Experimental Phase Equilibria Studies in the FeO-Fe2O3-CaO-Al2O3 System in Air

The CaO·3(Al,Fe)2O3, (C(A,F)3), phase forms a solid solution in the FeO-Fe2O3-CaO-Al2O3 system and is an end member of the SFCA (Silico-Ferrite of Calcium and Aluminum) suite of solid solutions observed in industrial iron ore sinters. SFCA acts as a bonding phase in these sinter materials so an accurate description of the phase equilibria and thermodynamic properties of this phase can be used to assist in the design and operation of Fe-sintering and Fe-making processes. New experimental data are reported on the liquidus and sub-liquidus phase equilibria in the iron-rich region of the FeO-Fe2O3-CaO-Al2O3 system in air. The study was undertaken using equilibration/quenching and microanalysis techniques enabling the compositions of the liquid and solid phases in equilibrium at high temperature to be directly and accurately measured. The compositional limits of the C(A,F)3 phase and associations with the primary phase fields of CA [CaO·(Al,Fe)2O3], CA2 [CaO·2(Al,Fe)2O3], CA6 [CaO·6(Al,Fe)2O3], Hematite [(Fe,Al)2O3], Spinel [(Fe,Ca)O·(Fe,Al)2O3)], C2F [2CaO·(Fe,Al)2O3], C2F3A (2CaO·3Fe2O3·Al2O3), CF [CaO·(Fe,Al)2O3], and CF2 [CaO·2(Fe,Al)2O3] have been determined in the high-iron, low-melting temperature region of the system.
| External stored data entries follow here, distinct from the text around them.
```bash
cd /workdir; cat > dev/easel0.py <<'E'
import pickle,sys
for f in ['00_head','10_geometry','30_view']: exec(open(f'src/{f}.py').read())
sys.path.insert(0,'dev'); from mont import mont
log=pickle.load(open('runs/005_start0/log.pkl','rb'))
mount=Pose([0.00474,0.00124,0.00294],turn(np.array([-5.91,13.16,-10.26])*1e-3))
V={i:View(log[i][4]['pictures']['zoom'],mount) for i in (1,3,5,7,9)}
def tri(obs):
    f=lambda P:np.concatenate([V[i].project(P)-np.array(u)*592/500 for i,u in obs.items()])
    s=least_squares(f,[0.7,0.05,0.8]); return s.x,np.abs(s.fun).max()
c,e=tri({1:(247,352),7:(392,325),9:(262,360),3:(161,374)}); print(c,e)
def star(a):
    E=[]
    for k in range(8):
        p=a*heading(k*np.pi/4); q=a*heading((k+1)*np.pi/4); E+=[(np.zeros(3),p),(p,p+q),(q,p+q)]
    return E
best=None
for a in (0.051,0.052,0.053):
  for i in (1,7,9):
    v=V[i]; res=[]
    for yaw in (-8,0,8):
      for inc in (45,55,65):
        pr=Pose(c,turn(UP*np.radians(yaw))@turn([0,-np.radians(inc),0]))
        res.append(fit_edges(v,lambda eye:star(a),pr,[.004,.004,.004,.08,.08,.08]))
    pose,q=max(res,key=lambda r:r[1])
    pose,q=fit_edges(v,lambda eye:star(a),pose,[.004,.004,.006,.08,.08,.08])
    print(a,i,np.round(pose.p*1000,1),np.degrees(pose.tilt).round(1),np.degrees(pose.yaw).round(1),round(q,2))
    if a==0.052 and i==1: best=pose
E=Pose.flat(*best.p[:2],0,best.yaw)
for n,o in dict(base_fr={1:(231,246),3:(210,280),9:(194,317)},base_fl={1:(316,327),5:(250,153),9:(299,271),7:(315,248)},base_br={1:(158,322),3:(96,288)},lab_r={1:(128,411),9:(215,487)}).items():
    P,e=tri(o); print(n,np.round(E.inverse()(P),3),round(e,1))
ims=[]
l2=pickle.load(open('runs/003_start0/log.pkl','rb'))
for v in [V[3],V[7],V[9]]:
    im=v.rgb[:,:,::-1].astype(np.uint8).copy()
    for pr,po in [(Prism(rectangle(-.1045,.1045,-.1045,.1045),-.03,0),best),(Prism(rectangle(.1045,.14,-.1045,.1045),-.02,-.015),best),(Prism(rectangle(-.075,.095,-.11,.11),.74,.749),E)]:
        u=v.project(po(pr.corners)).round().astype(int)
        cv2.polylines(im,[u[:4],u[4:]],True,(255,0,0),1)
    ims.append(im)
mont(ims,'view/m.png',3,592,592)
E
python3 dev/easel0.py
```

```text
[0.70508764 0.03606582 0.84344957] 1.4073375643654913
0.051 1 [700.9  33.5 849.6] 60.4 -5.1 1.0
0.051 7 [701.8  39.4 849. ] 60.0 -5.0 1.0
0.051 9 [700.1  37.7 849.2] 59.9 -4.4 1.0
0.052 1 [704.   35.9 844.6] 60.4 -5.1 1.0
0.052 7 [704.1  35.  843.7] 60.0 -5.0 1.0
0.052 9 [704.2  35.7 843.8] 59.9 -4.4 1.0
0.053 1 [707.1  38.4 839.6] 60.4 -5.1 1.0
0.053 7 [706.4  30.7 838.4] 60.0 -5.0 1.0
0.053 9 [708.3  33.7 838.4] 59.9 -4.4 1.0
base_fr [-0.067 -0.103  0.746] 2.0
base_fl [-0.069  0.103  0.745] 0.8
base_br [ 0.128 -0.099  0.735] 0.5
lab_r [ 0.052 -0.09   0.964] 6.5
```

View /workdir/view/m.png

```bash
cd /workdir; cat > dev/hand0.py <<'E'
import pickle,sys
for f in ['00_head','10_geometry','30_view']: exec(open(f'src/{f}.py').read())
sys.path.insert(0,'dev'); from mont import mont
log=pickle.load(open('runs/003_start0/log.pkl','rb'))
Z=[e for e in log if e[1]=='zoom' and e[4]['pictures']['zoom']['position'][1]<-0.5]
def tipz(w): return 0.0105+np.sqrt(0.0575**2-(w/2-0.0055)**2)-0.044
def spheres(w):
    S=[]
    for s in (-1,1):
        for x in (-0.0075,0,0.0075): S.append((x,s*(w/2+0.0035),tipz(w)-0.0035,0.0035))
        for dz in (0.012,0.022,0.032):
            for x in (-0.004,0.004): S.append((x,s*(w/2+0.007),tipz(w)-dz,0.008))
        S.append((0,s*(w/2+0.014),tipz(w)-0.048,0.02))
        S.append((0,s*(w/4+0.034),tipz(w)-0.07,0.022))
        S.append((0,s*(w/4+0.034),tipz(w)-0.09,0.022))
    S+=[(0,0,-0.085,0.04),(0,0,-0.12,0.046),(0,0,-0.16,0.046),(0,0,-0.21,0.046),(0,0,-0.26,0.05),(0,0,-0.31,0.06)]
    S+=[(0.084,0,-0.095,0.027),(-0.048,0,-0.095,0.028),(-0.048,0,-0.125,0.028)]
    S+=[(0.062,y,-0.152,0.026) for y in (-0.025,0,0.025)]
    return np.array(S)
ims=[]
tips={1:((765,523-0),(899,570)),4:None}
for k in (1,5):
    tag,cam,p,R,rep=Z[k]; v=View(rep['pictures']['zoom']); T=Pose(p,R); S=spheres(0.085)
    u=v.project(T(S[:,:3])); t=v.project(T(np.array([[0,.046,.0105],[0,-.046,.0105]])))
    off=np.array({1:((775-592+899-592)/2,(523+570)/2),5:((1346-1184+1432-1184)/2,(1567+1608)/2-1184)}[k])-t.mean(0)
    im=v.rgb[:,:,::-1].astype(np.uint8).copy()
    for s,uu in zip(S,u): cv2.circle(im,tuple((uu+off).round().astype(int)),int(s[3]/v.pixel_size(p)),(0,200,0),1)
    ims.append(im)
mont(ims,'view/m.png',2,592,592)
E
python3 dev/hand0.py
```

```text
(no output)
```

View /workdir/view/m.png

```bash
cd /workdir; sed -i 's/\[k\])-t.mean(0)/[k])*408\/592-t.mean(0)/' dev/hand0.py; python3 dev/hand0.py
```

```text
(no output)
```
The C(A,F)3 is found to be stable over a wide range of temperatures (1213 °C to 1400 °C) and alumina compositions (3.3 to 33.6 mol pct AlO1.5). The solid-phase C2F3A (2CaO·3Fe2O3·Al2O3), which is isostructural to SFCA-I indicated by previous researchers, has been found to be stable up to 1225 °C in the FeO-Fe2O3-CaO-Al2O3 system in air.